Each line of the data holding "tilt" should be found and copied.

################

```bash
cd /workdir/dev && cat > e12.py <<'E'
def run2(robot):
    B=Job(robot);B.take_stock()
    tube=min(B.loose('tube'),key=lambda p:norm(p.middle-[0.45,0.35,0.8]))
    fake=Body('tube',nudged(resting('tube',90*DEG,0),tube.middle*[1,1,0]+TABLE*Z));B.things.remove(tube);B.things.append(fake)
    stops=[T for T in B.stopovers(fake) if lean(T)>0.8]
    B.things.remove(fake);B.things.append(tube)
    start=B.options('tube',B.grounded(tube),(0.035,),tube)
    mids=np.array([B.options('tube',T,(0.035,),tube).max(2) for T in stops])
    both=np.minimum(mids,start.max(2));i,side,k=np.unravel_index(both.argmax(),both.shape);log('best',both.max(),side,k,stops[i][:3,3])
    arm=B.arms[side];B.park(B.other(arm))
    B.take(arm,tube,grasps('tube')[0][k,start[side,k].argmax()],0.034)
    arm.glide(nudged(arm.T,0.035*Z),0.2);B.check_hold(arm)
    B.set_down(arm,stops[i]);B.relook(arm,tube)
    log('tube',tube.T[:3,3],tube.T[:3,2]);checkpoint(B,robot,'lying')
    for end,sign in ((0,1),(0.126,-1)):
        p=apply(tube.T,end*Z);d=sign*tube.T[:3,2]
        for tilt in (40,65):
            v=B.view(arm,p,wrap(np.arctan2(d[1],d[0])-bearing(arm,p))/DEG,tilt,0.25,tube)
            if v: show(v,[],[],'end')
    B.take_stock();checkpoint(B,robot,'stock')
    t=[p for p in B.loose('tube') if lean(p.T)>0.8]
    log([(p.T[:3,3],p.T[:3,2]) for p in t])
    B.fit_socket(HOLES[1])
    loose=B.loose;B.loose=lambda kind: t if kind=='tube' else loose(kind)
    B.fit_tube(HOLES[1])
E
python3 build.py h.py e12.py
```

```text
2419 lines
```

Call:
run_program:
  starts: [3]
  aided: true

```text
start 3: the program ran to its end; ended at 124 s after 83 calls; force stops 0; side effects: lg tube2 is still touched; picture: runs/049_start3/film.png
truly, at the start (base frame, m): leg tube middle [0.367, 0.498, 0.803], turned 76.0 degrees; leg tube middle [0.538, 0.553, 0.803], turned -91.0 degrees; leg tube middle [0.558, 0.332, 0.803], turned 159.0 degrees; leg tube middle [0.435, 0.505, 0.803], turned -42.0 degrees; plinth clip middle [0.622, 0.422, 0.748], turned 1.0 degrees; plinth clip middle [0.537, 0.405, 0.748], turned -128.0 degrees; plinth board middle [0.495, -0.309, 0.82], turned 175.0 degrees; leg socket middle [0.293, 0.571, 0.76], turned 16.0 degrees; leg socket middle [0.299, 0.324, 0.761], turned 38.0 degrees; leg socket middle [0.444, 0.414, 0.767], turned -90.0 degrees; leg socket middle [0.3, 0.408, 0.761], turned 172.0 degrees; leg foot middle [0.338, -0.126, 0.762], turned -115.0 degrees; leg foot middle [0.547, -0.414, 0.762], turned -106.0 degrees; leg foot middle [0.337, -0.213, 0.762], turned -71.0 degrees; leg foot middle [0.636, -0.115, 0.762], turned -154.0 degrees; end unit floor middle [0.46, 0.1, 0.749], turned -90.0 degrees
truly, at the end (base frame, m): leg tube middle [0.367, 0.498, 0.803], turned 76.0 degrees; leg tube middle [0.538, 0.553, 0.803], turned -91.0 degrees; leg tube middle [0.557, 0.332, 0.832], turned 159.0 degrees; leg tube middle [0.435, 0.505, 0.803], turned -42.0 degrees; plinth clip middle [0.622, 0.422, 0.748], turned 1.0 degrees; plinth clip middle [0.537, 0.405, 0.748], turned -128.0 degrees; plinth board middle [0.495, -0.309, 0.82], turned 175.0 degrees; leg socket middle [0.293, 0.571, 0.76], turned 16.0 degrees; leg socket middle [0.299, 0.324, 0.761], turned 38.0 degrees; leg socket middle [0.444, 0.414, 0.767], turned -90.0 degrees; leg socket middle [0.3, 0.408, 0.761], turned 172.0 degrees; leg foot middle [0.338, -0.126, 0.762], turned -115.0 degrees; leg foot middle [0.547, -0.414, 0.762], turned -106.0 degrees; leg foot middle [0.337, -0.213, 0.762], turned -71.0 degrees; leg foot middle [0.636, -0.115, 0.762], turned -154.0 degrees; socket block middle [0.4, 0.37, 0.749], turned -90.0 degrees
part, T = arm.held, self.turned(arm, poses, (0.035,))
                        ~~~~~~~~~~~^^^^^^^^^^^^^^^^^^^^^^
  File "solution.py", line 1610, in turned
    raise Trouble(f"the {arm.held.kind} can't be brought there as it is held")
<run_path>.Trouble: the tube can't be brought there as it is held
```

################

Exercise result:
        for tilt in (40,65):
            v=B.view(arm,p,wrap(np.arctan2(d[1],d[0])-bearing(arm,p))/DEG,tilt,0.25,tube)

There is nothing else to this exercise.